Reactions to McCain's Speech

I’ve been an imperfect servant of my country for many years. But I have been her servant first, last and always. And I’ve never lived a day, in good times or bad, that I didn’t thank God for the privilege. — John McCain, Sept 4, 2008

Sen. John McCain is not a natural at the teleprompter, and his speech was at least ten minutes too long, but he struck the right tones, and the last twenty minutes of his speech were humble, heartfelt and tremendously moving – moving enough so that the last paragraphs of the speech were drowned out in emotional cheers. I think he did what he needed to do. And I liked that both he and Gov. Palin talked about being “servants” to the country.
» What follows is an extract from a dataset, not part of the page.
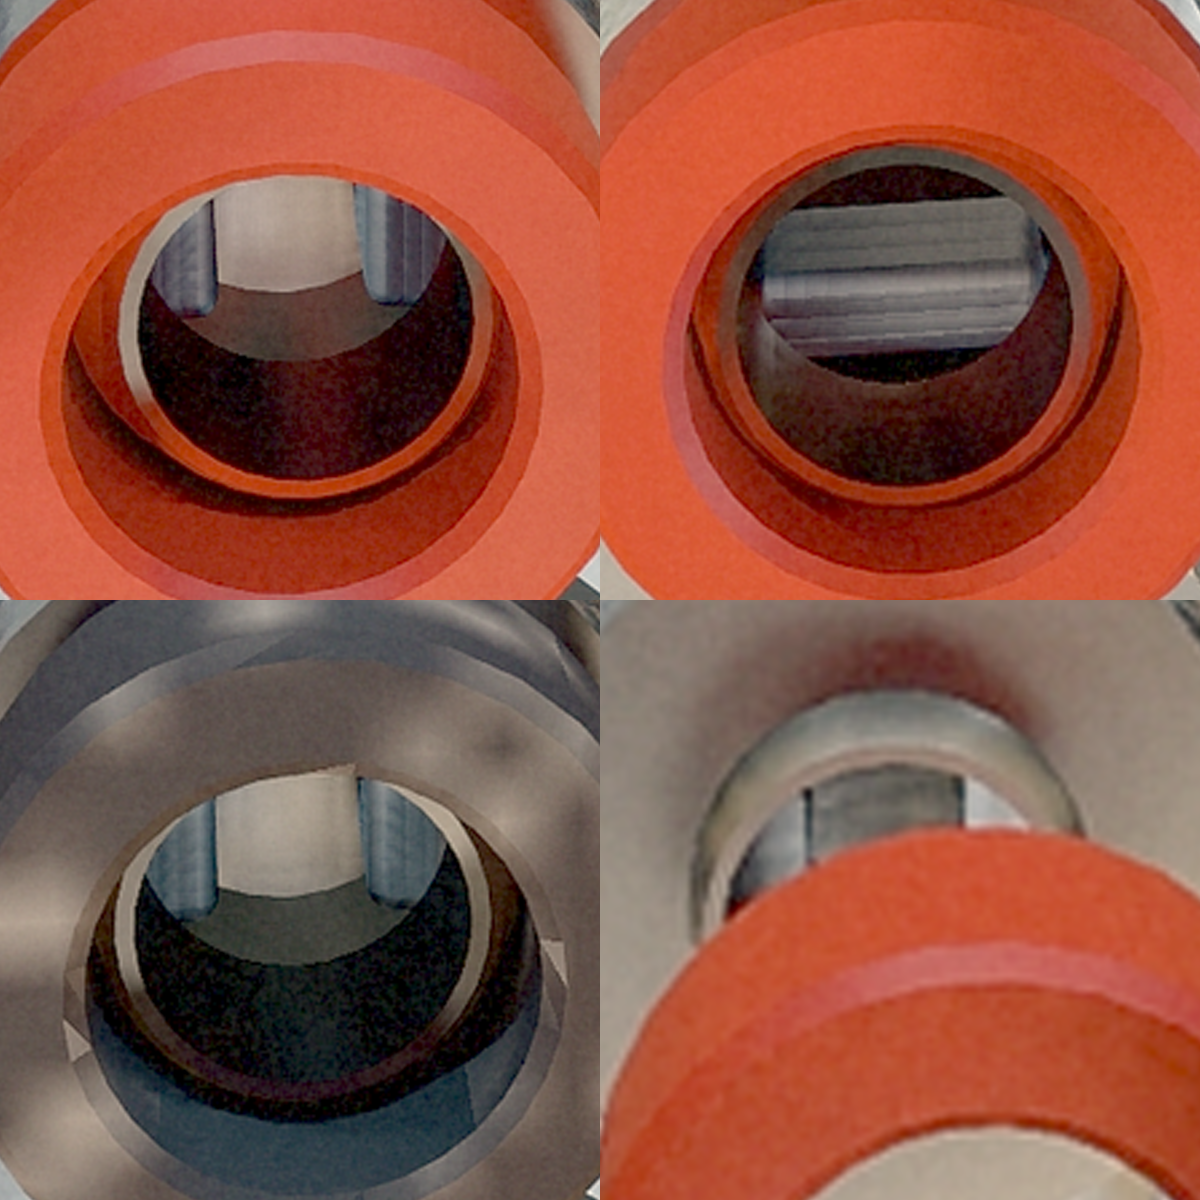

Glenn Reynolds has the full text, and his own reactions as well. I’ll excerpt its stirring conclusion, in case (like me) you could not quite hear it for all the cheering – all italics mine:

I’m not running for president because I think I’m blessed with such personal greatness that history has anointed me to save our country in its hour of need. My country saved me. My country saved me, and I cannot forget it. And I will fight for her for as long as I draw breath, so help me God.

If you find faults with our country, make it a better one. If you’re disappointed with the mistakes of government, join its ranks and work to correct them. Enlist in our Armed Forces. Become a teacher. Enter the ministry. Run for public office. Feed a hungry child. Teach an illiterate adult to read. Comfort the afflicted. Defend the rights of the oppressed. Our country will be the better, and you will be the happier. Because nothing brings greater happiness in life than to serve a cause greater than yourself.

I’m going to fight for my cause every day as your President. I’m going to fight to make sure every American has every reason to thank God, as I thank Him: that I’m an American, a proud citizen of the greatest country on earth, and with hard work, strong faith and a little courage, great things are always within our reach. Fight with me. Fight with me.

Fight for what’s right for our country. Fight for the ideals and character of a free people.

Fight for our children’s future. Fight for justice and opportunity for all. Stand up to defend our country from its enemies. Stand up for each other; for beautiful, blessed, bountiful America.

Stand up, stand up, stand up and fight. Nothing is inevitable here. We’re Americans, and we never give up. We never quit. We never hide from history. We make history.

He was clearly speaking from his heart, and I admit, I was inspired, and proud of my country, and genuinely admiring of McCain for his toughness and his humility. And once again (despite what the critics say) we heard, as we did last night, an invitation to all Americans, not to simply consent to be led, but to go out and lead, doing great things in small-but-meaningful and invaluable ways. Yes, I liked the speech; it was real. I think it is time to get back to some of the volunteering I’ve sort of gotten out of, and I will do that.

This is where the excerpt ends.